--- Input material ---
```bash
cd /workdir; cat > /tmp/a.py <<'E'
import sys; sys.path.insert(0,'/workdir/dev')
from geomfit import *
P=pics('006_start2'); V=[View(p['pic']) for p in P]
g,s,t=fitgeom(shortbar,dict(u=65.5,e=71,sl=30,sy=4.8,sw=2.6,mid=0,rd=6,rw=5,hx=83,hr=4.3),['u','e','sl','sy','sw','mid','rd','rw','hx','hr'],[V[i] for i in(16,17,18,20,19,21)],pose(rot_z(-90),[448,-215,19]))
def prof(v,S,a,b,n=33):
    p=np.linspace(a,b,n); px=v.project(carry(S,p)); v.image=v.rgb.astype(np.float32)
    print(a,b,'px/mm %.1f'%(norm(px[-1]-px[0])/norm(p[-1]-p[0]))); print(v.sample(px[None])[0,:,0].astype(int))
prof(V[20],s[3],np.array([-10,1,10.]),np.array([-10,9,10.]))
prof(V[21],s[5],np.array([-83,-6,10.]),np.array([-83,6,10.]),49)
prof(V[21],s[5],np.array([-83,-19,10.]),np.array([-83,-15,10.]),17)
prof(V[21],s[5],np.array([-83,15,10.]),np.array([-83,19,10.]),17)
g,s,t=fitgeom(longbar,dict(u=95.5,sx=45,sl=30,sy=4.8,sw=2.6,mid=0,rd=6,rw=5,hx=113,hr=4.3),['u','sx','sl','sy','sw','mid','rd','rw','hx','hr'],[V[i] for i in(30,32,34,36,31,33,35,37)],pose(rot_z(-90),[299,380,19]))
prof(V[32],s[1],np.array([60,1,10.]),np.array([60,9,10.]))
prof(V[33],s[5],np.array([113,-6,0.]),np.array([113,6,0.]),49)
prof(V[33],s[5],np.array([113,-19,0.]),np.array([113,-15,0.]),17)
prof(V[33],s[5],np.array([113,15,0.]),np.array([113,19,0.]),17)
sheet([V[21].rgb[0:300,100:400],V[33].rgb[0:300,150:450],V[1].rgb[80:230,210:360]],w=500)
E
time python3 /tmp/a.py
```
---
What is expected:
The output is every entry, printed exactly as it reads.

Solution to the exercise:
```bash
cd /workdir; cat > /tmp/a.py <<'E'
import sys; sys.path.insert(0,'/workdir/dev')
from geomfit import *
P=pics('006_start2'); V=[View(p['pic']) for p in P]
g,s,t=fitgeom(shortbar,dict(u=65.5,e=71,sl=30,sy=4.8,sw=2.6,mid=0,rd=6,rw=5,hx=83,hr=4.3),['u','e','sl','sy','sw','mid','rd','rw','hx','hr'],[V[i] for i in(16,17,18,20,19,21)],pose(rot_z(-90),[448,-215,19]))
def prof(v,S,a,b,n=33):
    p=np.linspace(a,b,n); px=v.project(carry(S,p)); v.image=v.rgb.astype(np.float32)
    print(a,b,'px/mm %.1f'%(norm(px[-1]-px[0])/norm(p[-1]-p[0]))); print(v.sample(px[None])[0,:,0].astype(int))
prof(V[20],s[3],np.array([-10,1,10.]),np.array([-10,9,10.]))
prof(V[21],s[5],np.array([-83,-6,10.]),np.array([-83,6,10.]),49)
prof(V[21],s[5],np.array([-83,-19,10.]),np.array([-83,-15,10.]),17)
prof(V[21],s[5],np.array([-83,15,10.]),np.array([-83,19,10.]),17)
g,s,t=fitgeom(longbar,dict(u=95.5,sx=45,sl=30,sy=4.8,sw=2.6,mid=0,rd=6,rw=5,hx=113,hr=4.3),['u','sx','sl','sy','sw','mid','rd','rw','hx','hr'],[V[i] for i in(30,32,34,36,31,33,35,37)],pose(rot_z(-90),[299,380,19]))
prof(V[32],s[1],np.array([60,1,10.]),np.array([60,9,10.]))
prof(V[33],s[5],np.array([113,-6,0.]),np.array([113,6,0.]),49)
prof(V[33],s[5],np.array([113,-19,0.]),np.array([113,-15,0.]),17)
prof(V[33],s[5],np.array([113,15,0.]),np.array([113,19,0.]),17)
sheet([V[21].rgb[0:300,100:400],V[33].rgb[0:300,150:450],V[1].rgb[80:230,210:360]],w=500)
E
time python3 /tmp/a.py
```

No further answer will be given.